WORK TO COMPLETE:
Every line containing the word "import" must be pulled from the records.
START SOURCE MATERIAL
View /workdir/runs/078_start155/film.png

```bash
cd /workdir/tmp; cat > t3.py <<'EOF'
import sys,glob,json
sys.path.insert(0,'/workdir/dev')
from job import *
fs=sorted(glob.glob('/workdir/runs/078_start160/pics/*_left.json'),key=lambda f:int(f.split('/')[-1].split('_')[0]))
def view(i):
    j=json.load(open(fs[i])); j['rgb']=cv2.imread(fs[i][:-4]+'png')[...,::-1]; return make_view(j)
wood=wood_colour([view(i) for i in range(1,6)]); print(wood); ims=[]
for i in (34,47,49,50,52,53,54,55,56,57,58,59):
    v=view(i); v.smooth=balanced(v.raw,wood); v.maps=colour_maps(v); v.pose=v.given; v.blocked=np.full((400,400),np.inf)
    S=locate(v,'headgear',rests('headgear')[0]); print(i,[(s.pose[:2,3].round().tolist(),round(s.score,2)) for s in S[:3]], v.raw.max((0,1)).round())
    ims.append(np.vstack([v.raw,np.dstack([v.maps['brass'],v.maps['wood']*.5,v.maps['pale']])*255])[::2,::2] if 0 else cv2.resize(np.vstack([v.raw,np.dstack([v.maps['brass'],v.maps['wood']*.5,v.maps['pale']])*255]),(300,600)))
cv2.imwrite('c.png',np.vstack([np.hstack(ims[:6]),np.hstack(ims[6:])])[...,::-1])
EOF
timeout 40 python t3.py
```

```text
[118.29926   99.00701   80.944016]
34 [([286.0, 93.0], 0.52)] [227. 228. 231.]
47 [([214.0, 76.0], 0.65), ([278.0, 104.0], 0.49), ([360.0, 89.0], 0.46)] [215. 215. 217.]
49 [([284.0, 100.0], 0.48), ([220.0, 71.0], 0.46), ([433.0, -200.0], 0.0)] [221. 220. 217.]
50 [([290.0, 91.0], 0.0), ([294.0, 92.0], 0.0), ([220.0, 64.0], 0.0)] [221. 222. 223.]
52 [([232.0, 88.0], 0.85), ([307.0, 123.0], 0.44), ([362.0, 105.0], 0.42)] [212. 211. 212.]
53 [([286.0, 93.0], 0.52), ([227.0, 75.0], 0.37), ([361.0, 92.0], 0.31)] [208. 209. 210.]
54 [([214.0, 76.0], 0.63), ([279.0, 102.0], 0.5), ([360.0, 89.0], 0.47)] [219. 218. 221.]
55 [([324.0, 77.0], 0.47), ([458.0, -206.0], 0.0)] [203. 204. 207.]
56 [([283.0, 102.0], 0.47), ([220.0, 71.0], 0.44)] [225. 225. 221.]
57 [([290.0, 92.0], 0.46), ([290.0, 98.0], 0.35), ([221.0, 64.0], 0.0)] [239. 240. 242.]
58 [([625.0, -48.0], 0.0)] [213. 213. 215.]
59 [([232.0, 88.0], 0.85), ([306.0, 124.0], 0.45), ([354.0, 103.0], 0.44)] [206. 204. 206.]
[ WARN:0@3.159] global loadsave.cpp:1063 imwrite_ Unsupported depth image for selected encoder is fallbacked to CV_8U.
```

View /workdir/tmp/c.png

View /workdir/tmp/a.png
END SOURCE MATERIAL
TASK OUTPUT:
import sys,glob,json
from job import *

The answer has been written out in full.